In Windows 7, I dragged an RTF file from Explorer into the corkboard view of the Research folder. The program crash, shutting down completely.
I restarted the program and clicked on the research folder, then tried to import from the File menu and had the same crash. (Both time, before the crash, I was given a warning that the file would be converted to RTF, which is odd since it already is an RTF).
I then restarted the program and clicked on the research folder. I right clicked it and chose Add->New Text. The program crashed.

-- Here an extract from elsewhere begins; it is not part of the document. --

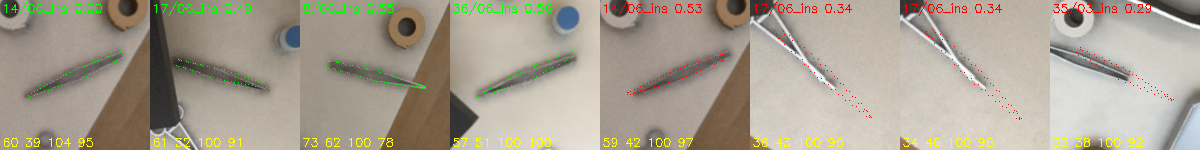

For what it’s worth, I’m using the NaNoWriMo template.
Restarted. Clicked on manuscript folder, hit Ctrl-N, program crashed.
Additional info that might be relevant. I have the folder for this project in my DropBox folder so it syncs with my other computers.
[NOTE: ignore this post and read update below]
On further reflection, I suspect it’s the DropBox syncing that is messing things up. I opened a fresh local copy of the nanowrimo template and hit Ctrl-N and added a new text page with no crash. The Drop Box sync must corrupt the files somehow. Any fix for this?
Don’t use it in the Dropbox folder?
There isn’t much more you can do than that, unfortunately. You may get it to work without Dropbox running, but the way Scrivener handles files means that it would be relatively unwise for you to have the Dropbox application running when you are editing a Scrivener project within the Dropbox folder.
UPDATE! 
Well, here’s more.
I created a fresh new local version of the project using the nanowrimo template. No DropBox this time.
Created new “page” or whatever they are called. No problem.
Then tried to drag and drop the RTF into the research folder cork board (which is where all this started) and the program crashed. When I re-opened the fresh new local version of the project, and hit Ctrl-N, it crashed.
So this is something that’s being triggered by the drag and drop from Explorer to Scrivener, it’s not a DropBox issue.
ADDITIONAL INFO
I started a new project without the nanowrimo template just to remove that variable. Opened a new fiction manuscript. Hit Ctrl-N and created new page, no problem. Used File->Import to import the RTF file, and the program crashed. So this is an import bug.
You might want to send the .rtf file to Lee, as well as telling him which program you created the .rtf file in.
Seems you aren’t the one facing problems with the import.
You might want to consider copying the work in your .rtf file from your Word Processing program and pasting it into Notepad, then copying what is in Notepad into Scrivener. Doing this strips out all the meta data and anything else, turning your .rtf into plain text. Just, perhaps, a viable work-around.